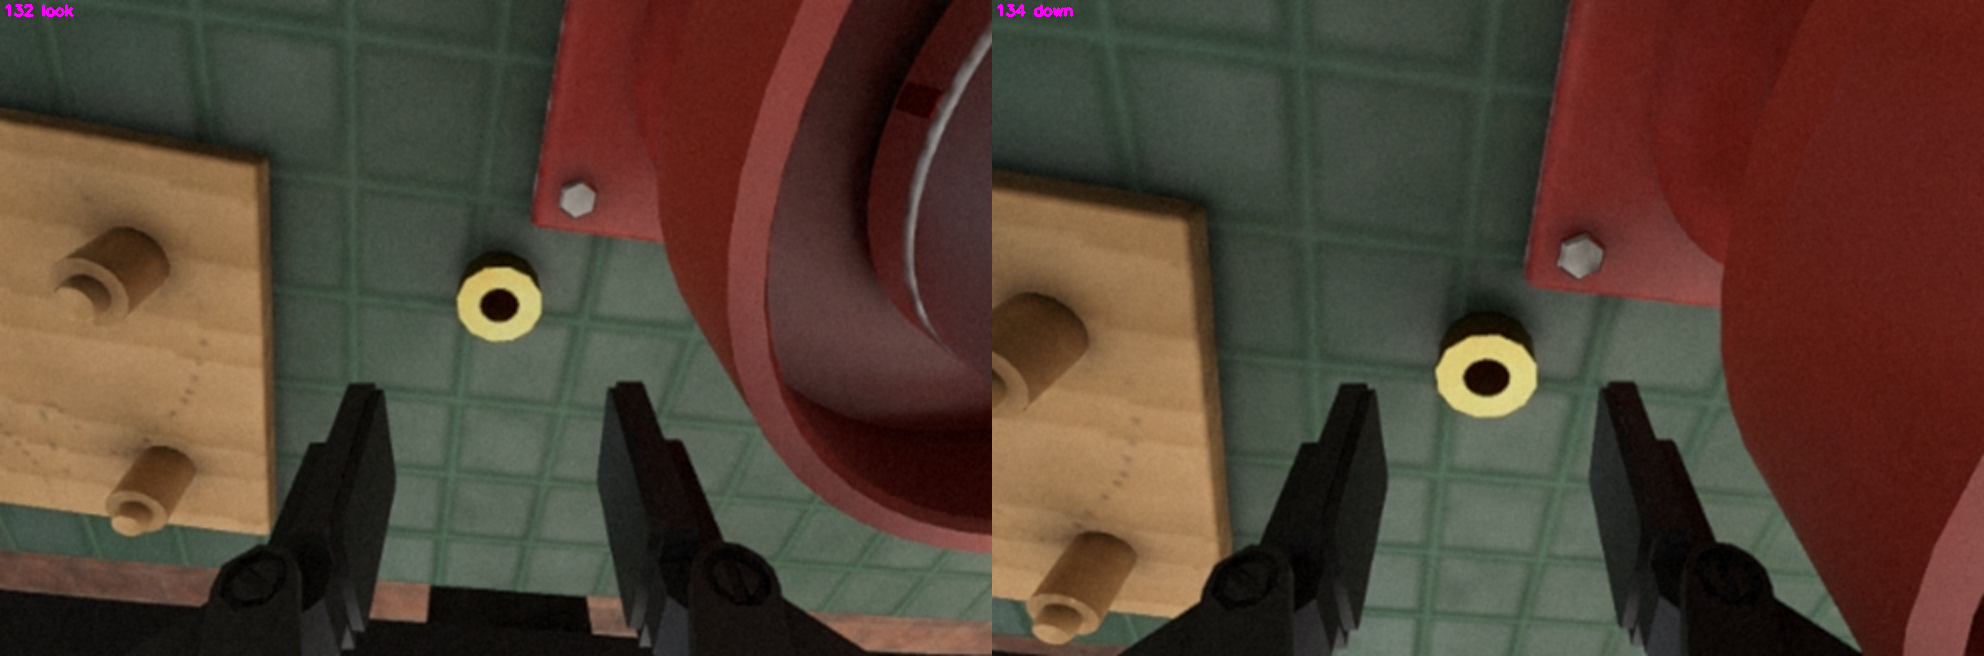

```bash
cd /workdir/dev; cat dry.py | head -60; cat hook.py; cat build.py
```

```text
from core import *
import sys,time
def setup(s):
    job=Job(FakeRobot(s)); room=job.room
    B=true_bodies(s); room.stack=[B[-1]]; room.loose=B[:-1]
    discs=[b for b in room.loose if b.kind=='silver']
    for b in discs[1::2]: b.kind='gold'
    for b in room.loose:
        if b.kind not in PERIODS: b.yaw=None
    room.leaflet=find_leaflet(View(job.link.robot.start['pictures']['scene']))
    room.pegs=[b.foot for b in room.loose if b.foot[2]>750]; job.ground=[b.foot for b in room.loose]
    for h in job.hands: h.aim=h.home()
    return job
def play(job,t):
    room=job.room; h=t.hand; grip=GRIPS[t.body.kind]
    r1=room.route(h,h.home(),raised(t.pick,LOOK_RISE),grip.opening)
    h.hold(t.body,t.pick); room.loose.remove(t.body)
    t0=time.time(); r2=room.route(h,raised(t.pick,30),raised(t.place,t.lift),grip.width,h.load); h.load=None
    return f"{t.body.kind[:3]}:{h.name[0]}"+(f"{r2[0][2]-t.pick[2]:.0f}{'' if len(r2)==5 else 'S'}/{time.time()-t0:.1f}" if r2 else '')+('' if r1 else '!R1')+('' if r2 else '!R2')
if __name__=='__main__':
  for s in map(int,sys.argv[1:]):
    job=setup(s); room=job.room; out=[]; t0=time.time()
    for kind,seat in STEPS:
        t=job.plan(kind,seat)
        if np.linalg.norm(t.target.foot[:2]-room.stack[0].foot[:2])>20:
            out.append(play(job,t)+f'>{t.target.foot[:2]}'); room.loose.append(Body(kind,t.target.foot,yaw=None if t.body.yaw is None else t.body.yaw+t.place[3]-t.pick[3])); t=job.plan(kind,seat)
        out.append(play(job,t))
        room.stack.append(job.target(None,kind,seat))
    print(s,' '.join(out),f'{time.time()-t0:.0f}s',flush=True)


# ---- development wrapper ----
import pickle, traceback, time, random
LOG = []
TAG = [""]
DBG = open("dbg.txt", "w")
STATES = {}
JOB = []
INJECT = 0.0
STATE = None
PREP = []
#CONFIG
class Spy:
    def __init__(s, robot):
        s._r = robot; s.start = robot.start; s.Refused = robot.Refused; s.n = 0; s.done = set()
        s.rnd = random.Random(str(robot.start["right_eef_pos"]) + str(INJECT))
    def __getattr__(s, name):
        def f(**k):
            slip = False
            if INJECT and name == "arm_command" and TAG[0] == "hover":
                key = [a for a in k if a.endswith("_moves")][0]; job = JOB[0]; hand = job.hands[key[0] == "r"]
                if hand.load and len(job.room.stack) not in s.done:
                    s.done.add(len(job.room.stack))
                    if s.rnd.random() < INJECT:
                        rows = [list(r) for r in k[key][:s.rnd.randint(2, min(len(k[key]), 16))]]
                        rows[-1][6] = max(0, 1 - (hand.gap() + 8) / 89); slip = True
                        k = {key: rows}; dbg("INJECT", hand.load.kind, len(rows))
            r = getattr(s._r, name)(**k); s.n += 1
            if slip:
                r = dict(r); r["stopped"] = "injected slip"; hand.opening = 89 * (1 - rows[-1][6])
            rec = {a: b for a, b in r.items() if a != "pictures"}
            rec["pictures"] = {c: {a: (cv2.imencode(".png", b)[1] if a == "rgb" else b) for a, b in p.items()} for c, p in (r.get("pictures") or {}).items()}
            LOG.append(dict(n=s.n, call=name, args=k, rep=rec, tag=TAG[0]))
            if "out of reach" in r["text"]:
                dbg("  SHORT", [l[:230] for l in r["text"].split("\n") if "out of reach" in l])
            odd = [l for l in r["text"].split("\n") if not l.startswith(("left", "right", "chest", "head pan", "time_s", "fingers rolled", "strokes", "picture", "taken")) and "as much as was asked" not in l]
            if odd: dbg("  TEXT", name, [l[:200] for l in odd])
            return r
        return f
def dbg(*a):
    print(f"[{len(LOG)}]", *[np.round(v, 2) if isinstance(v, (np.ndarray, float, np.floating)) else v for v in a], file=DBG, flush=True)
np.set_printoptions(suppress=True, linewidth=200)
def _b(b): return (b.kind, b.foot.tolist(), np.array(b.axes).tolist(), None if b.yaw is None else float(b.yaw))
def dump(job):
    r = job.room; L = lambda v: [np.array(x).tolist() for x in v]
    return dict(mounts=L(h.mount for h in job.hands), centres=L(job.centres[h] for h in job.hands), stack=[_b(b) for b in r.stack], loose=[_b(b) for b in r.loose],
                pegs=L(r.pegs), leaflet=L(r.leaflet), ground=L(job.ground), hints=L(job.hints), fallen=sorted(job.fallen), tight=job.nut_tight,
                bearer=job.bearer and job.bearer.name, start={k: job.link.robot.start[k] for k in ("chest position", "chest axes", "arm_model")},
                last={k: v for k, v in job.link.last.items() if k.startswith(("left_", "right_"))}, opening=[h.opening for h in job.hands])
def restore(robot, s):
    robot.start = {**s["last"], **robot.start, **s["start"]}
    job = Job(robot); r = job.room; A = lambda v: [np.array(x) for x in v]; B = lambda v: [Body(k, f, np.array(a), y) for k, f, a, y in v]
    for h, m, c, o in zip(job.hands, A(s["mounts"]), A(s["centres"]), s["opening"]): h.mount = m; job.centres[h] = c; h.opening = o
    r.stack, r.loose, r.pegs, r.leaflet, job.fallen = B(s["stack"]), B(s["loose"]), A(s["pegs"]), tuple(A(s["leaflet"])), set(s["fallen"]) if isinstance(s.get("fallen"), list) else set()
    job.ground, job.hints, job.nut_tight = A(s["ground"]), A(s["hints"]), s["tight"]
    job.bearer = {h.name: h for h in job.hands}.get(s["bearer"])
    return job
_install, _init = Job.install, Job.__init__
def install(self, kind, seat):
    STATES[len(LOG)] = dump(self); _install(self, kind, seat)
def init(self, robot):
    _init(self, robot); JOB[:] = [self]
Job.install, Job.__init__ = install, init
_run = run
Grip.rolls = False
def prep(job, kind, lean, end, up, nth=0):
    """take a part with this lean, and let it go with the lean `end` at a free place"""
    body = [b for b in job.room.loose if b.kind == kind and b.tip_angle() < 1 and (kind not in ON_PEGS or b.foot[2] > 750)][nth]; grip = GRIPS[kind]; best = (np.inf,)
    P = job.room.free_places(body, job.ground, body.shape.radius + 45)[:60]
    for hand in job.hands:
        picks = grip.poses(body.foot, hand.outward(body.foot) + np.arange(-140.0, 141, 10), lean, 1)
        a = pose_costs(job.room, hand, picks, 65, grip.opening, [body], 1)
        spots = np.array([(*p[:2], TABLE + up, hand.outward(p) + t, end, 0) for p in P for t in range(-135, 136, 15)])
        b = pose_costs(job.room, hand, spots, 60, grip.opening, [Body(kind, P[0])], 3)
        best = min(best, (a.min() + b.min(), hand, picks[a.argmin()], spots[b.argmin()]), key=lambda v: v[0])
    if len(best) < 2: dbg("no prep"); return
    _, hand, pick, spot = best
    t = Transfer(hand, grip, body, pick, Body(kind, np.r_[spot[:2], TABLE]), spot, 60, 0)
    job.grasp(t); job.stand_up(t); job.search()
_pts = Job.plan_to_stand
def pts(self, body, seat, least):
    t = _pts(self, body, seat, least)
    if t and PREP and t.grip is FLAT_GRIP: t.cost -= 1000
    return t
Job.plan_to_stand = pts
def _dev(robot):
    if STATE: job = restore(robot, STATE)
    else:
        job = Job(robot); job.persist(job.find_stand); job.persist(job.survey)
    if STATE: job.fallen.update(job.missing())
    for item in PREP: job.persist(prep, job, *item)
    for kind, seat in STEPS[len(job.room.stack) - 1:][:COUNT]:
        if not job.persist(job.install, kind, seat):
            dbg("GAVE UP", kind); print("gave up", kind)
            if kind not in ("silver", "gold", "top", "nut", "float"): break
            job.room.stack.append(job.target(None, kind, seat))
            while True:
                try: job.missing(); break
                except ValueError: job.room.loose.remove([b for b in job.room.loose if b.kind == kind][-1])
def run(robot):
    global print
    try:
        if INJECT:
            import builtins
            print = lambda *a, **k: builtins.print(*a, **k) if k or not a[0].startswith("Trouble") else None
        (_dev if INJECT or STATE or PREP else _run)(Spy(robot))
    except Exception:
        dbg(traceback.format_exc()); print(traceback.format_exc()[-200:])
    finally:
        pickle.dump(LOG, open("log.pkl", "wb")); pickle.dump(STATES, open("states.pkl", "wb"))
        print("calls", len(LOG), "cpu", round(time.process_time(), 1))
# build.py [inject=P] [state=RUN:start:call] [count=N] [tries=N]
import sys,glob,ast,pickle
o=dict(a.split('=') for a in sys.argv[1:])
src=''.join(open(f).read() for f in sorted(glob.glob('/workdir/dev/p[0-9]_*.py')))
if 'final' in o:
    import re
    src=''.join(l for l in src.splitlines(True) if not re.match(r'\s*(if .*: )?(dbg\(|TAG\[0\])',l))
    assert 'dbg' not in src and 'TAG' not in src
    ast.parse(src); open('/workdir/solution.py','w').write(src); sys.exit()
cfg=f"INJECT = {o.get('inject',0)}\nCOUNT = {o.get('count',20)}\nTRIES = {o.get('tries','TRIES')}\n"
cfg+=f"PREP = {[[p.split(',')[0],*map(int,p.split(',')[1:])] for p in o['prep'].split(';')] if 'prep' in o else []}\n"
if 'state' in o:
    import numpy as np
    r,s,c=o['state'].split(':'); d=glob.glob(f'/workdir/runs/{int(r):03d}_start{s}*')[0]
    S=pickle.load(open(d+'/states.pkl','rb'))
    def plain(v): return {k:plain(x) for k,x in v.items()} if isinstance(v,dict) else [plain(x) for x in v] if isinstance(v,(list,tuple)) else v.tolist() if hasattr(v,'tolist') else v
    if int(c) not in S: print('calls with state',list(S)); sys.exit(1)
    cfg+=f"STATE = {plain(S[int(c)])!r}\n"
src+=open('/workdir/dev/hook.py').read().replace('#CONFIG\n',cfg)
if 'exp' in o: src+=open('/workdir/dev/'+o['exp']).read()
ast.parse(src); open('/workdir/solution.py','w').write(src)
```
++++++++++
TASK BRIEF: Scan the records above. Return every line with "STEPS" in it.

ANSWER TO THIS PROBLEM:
    for kind,seat in STEPS:
    for kind, seat in STEPS[len(job.room.stack) - 1:][:COUNT]:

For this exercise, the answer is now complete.